Герасимов взял колоду карт.
– Да погодите вы с картами, – остановил его Бабосов. – Давайте выпьем сперва. Саша, инструмент! – и показал на пробки.
– Нет, сперва дело! – возразил Ашихмин. – Я завтра уезжаю. Надо поговорить.
– Вот за этой самой слабенькой и поговорим, – тряхнул бутылкой Бабосов. – А то сухо во рту и на душе кисло.
– Это потом! – остановил его жестом Ашихмин и обвел застолицу хмурым взглядом утомленного человека. – Мне очень не нравится ваша пассивность. Вы здесь, на селе, проводники линии партии. Но скажем прямо: всю хлебную кампанию вы отсиделись. А впереди еще более важная задача: сплошная коллективизация! Вы и впредь будете отсиживаться по углам, как тараканы? А? Что? Как вам это нравится?
– Допустим, агитацию мы проводили, – сказал Костя. – А что касается прямых актов конфискации, то нас никто не уполномочивал на это.
– Ффа! Вы ждете, когда к вам приедет секретарь ЦК да построит вас в две шеренги и поведет на конфискацию? Этого вы ждете? – Он сложил руки на груди и откинул голову, выпячивая острый кадык. – А где ваша большевистская сознательность? Где чувство долга перед революцией? Где инициатива? – При каждом вопросе он встряхивал головой, как петух, и поводил носом.
Но застолица все молчала, и, приняв это молчание как знак признания его правоты и авторитета, Ашихмин расслабился, положил локти на стол и перешел на доверительный тон задушевной беседы:
– Самим надо действовать, дорогие товарищи. Направление главного удара вам известно: коллективизация есть борьба со всем старым укладом жизни. Это штурм ненавистной крепости под названием «частная собственность». Подошло время тряхнуть как следует посконную Русь.
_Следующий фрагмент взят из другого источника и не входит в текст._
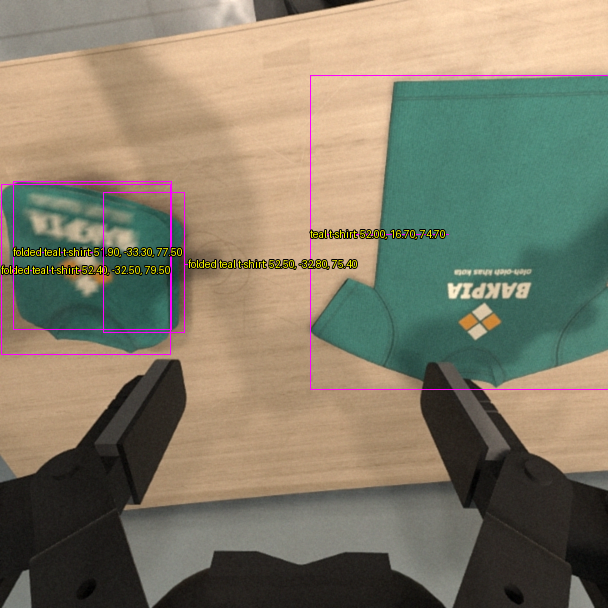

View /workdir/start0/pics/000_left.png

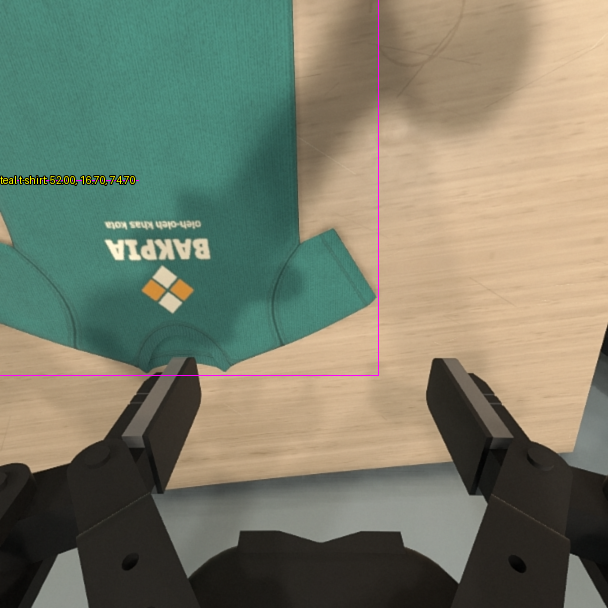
Не то уж некоторые стали подумывать, на печке сидя, что революция выдохлась. Нет, революция зовет на новый приступ кондового мира. Скажу вам прямо, мы в Рязани чесаться не будем и в стороне отсиживаться не намерены. И вас призываем к этому. Правильно делают товарищи наверху, что предупреждают нас на этот счет. Вот что пишет Михаил Кольцов в «Правде». – Ашихмин вынул из бокового кармана газету и прочел: – «Пусть пропадет косопузая Рязань, за ней толстопятая Пенза, и Балашов, и Орел, и Тамбов, и Новохоперск, все эти старые помещичьи, мещанские крепости! Или все они переродятся в новые города с новой психологией и новыми людьми, в боевые ставки переустройства деревни. Или же – наступление социализма на село пойдет мимо этих городов, и они останутся в стороне унылыми матерними развалинами, скучными даже для историков старого, забытого социального уклада». А? Что? Как вам это нравится?
– Ну, знаете ли… – Роман Вильгельмович вытянул губы и вскинул кверху палец. – Так это-о, от вашего призыва устроить карачун Рязани да Пензы во имя новой психологии отдает старым головотяпством. – И залился тоненьким смешком.
– Почему? – сурово спросил его Ашихмин.
– Да потому, что Рязань и Пенза не помещичьи крепости, а русские города. И все, что построено в этих городах, построено и создано народом. Разрушать это – значит, разрушать народную культуру. Так это-о…
«И этот пучеглазый умник туда же лезет, в народность», – неприязненно подумал Ашихмин и ответил, как тупому школьнику:
– Не народную культуру, а дворянскую да поповскую, понимать надо.
– Ну-с, дворяне да попы ничего своими руками не строили, – ответил Юхно и опять хохотнул. – Культура – это вам, понимаете ли, не форма одежды, она не бывает ни помещичьей, ни чиновничьей, а только национальной. Это тоже понимать надо.
– Не национальной, а классовой! Дело не только в культуре… Я имею в виду уклад жизни, быт, традиции, наконец, – начал горячиться Ашихмин. – Все то, что осталось в наследство от старого мира и мешает нам жить по-новому. А? Что?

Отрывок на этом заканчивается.